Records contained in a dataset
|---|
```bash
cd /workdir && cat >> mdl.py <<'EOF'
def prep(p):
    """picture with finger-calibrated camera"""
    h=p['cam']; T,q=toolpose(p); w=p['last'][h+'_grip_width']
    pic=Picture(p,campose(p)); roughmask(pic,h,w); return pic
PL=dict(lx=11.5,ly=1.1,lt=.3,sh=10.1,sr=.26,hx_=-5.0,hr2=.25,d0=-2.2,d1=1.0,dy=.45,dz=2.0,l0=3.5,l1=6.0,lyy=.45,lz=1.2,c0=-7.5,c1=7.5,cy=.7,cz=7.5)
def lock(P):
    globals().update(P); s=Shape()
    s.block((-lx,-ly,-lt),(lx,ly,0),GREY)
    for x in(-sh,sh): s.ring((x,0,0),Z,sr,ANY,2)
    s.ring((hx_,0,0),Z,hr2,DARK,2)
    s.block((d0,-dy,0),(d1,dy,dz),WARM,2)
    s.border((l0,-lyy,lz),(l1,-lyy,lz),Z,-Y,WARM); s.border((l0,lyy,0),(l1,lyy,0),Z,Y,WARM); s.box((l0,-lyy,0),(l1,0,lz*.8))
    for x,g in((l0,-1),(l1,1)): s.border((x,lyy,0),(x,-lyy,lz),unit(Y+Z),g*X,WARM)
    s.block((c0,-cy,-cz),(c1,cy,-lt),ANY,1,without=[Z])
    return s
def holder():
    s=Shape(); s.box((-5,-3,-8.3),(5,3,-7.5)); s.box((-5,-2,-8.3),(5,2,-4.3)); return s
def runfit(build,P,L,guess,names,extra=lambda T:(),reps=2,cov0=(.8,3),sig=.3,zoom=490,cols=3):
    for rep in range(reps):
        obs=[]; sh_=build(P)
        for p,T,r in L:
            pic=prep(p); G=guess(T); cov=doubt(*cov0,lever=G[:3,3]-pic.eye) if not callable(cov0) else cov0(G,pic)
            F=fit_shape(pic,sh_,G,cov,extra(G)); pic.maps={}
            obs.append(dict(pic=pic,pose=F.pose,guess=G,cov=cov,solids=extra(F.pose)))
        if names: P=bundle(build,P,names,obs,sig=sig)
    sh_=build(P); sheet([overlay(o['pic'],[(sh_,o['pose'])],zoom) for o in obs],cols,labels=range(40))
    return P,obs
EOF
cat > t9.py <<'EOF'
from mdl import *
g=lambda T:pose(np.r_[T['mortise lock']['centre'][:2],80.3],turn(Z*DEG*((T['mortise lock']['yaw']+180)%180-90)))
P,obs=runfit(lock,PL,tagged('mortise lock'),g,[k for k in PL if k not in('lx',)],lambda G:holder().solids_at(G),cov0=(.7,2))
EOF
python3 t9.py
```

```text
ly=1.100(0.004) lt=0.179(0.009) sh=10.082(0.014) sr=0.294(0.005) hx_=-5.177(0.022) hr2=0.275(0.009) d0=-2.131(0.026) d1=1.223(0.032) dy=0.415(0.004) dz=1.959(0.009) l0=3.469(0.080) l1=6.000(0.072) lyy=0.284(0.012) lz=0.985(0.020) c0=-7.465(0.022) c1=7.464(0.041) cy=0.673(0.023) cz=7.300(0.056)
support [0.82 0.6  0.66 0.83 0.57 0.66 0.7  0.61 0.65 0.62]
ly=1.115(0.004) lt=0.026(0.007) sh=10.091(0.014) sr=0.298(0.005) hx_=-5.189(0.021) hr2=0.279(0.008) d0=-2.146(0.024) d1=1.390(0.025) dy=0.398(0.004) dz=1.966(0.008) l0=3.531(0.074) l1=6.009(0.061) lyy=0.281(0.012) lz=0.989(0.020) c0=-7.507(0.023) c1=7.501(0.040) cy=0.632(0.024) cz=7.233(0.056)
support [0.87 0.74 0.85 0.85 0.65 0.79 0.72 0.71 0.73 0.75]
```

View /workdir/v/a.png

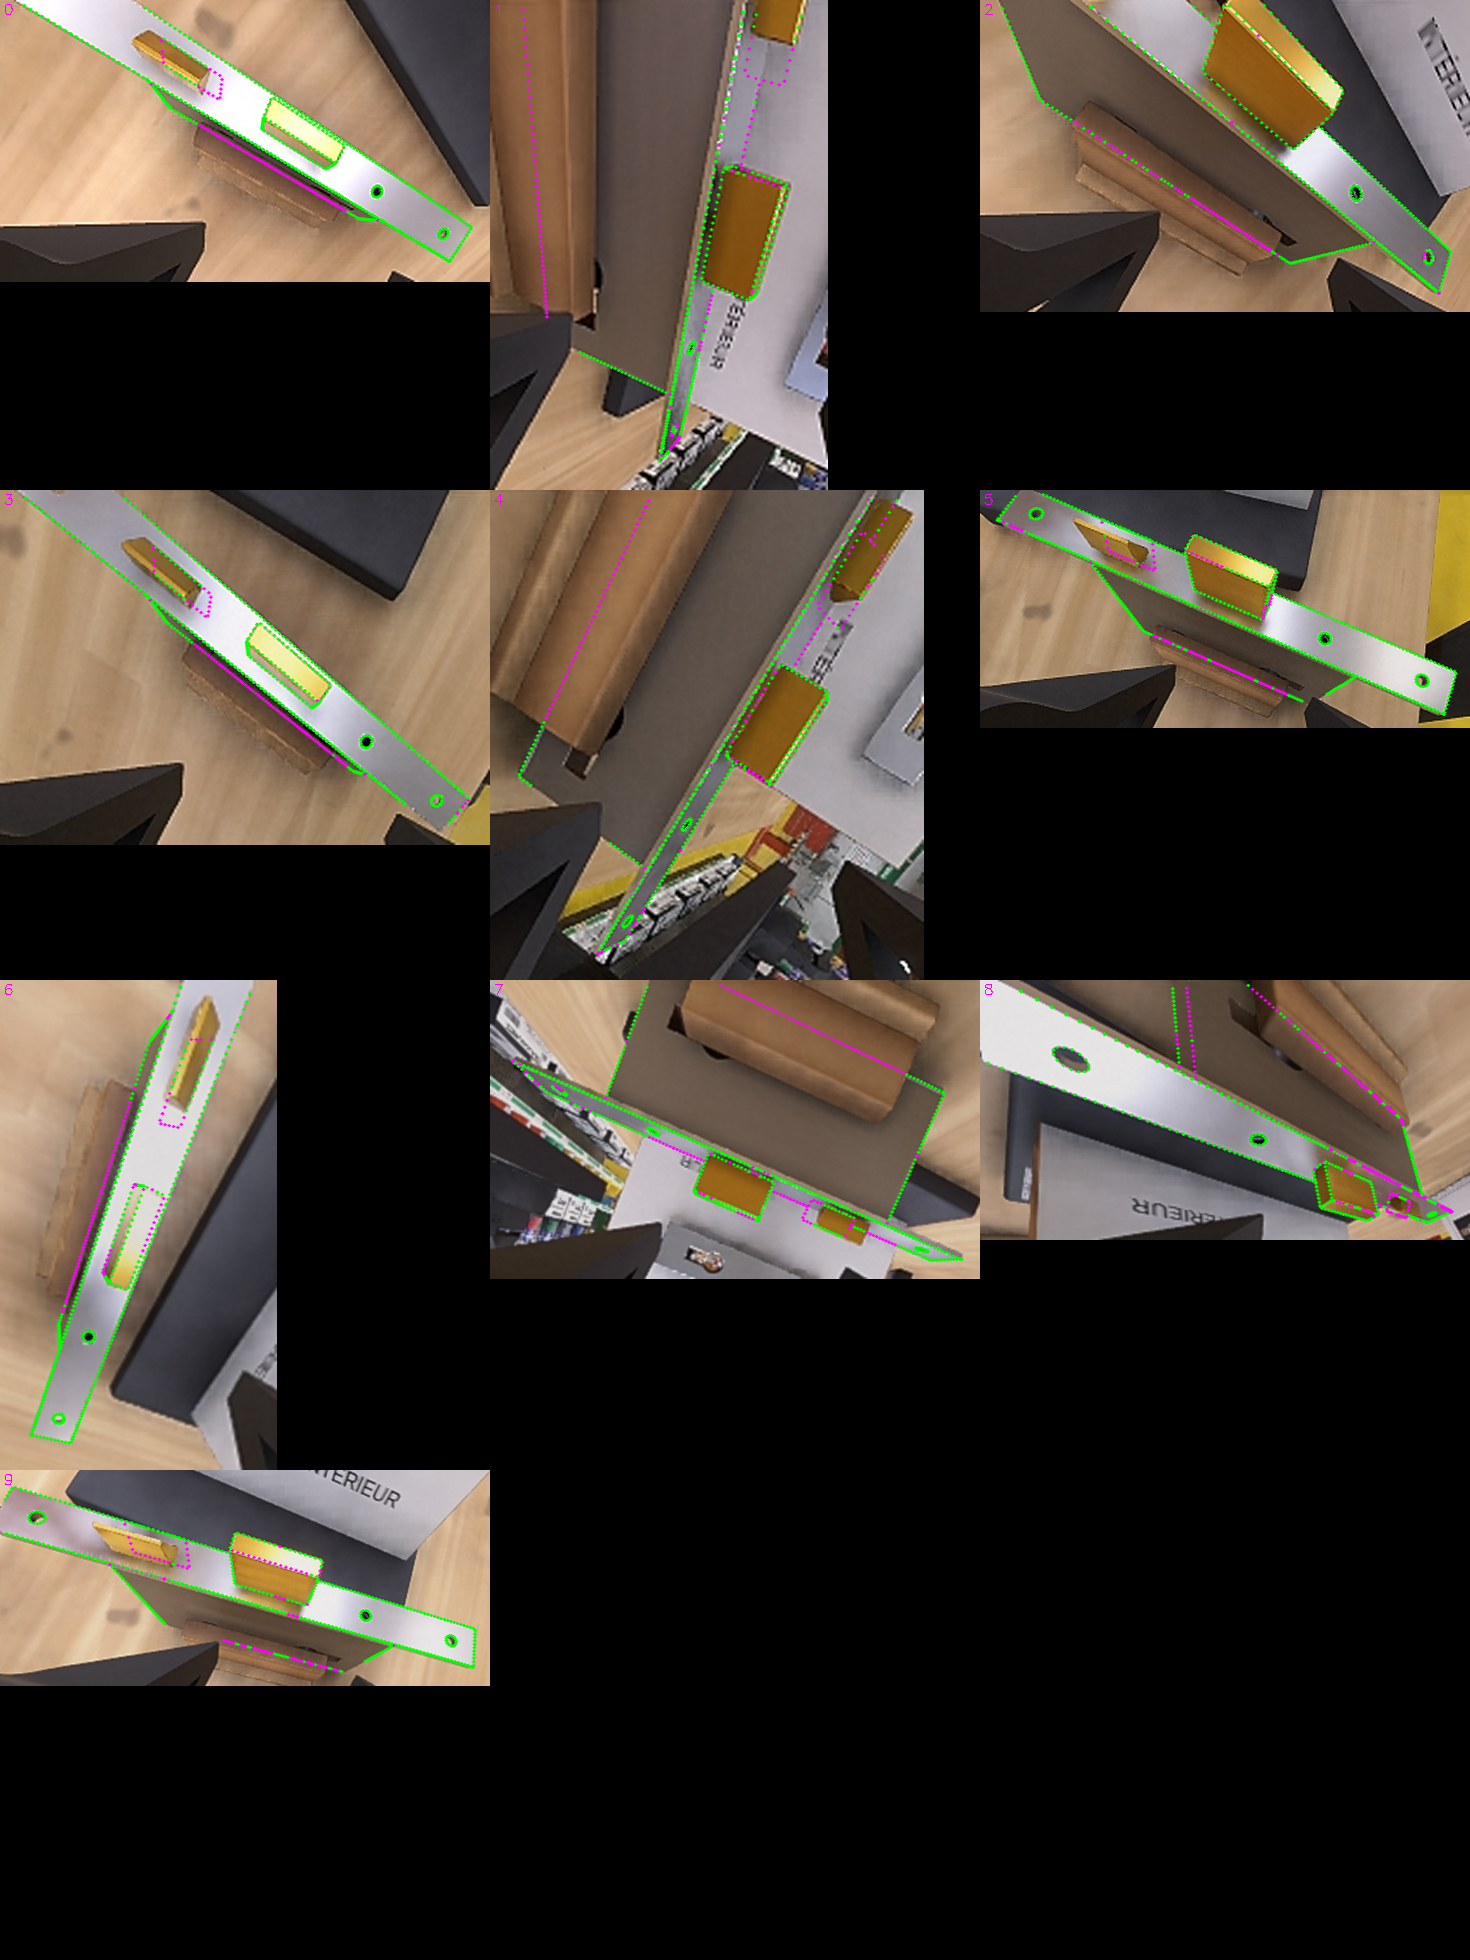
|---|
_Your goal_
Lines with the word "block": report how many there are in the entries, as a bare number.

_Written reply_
3